World Governance: Do We Need It, Is It Possible, What Could It (All) Mean?
Author(s): Jovan Babić (Author, Editor), Petar Bojanić (Author, Editor)
- Publisher: Cambridge Scholars Publishing
- Publication Date: 17 Aug. 2010
- Edition: 1st
- Language: English
- Print length: 375 pages
- ISBN-10: 9781443822640
- ISBN-13: 9781443822640
Book Description
In the age of globalization and with increased interdependence in the world today, there is a question we may have to raise: Do we need, and could we attain, a world government capable of ensuring peace and facilitating worldwide well-being in a just and efficient way? There are obvious and strong arguments in favour of viable and sustainable world governance, even for a unified world state. Two of them seem to be especially strong: security, which is becoming more and more a matter of joint concern; and sustainability, which is increasingly visible in issues such as climate change, requiring unified and far-reaching action.

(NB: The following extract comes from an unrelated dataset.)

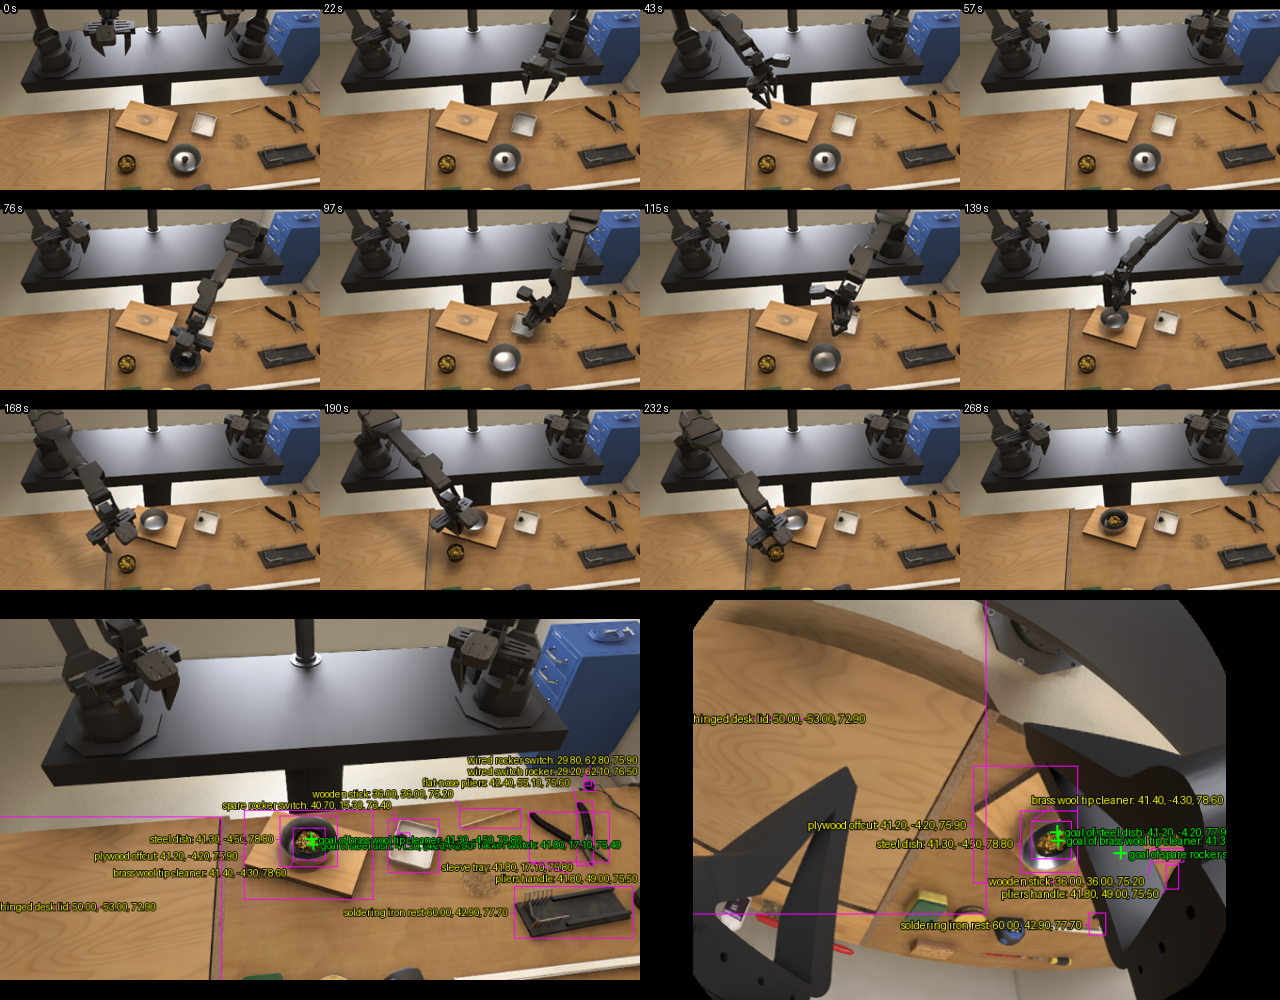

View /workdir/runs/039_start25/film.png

One of the main objections raised against world governance is not that it is impractical, but that it is unnecessary and even undesirable. There is a fear that world government would be or become tyrannical. German philosopher Immanuel Kant devised a project of “perpetual peace,” but he was against a world state, advocating instead a kind of confederation of the states in the world. Finally, if a world government is indeed formed, how far should the instruments and tools of such a body reach? These and other issues have been explored in this book. Covering a wide range of disciplines―from philosophy to jurisprudence, ethics, and social science―the book explores how theorists have reflected upon the necessary components of an effective global order.
Editorial Reviews
About the Author
Jovan Babić is Professor of Ethics at the University of Belgrade and Visiting Professor at Portland State University. He is the author of Kant and Scheler (1986), and Morality and Our Time (1998, 2nd ed. 2005), both in Serbian, and numerous articles (among which are: “Justifying Forgiveness,” 2000; “Foreign armed Intervention: Between Justified Aid and Illegal Violence,” in Humanitarian Intervention: Moral and Philosophical Issues, 2003; and “Toleration vs. Doctrinal Evil in Our Time,” 2004). Petar Bojanić is Senior Research Fellow at the Centre for Ethics, Law and Applied Philosophy (CELAP) as well as the Institute of Philosophy and Social Theory (Belgrade). He received his PhD from the EHESS (France) and the University of Paris X in 2003. The author of numerous books on political philosophy, he has taught at the University of Cornell (USA), University of Aberdeen (Scotland) and the University of Belgrade.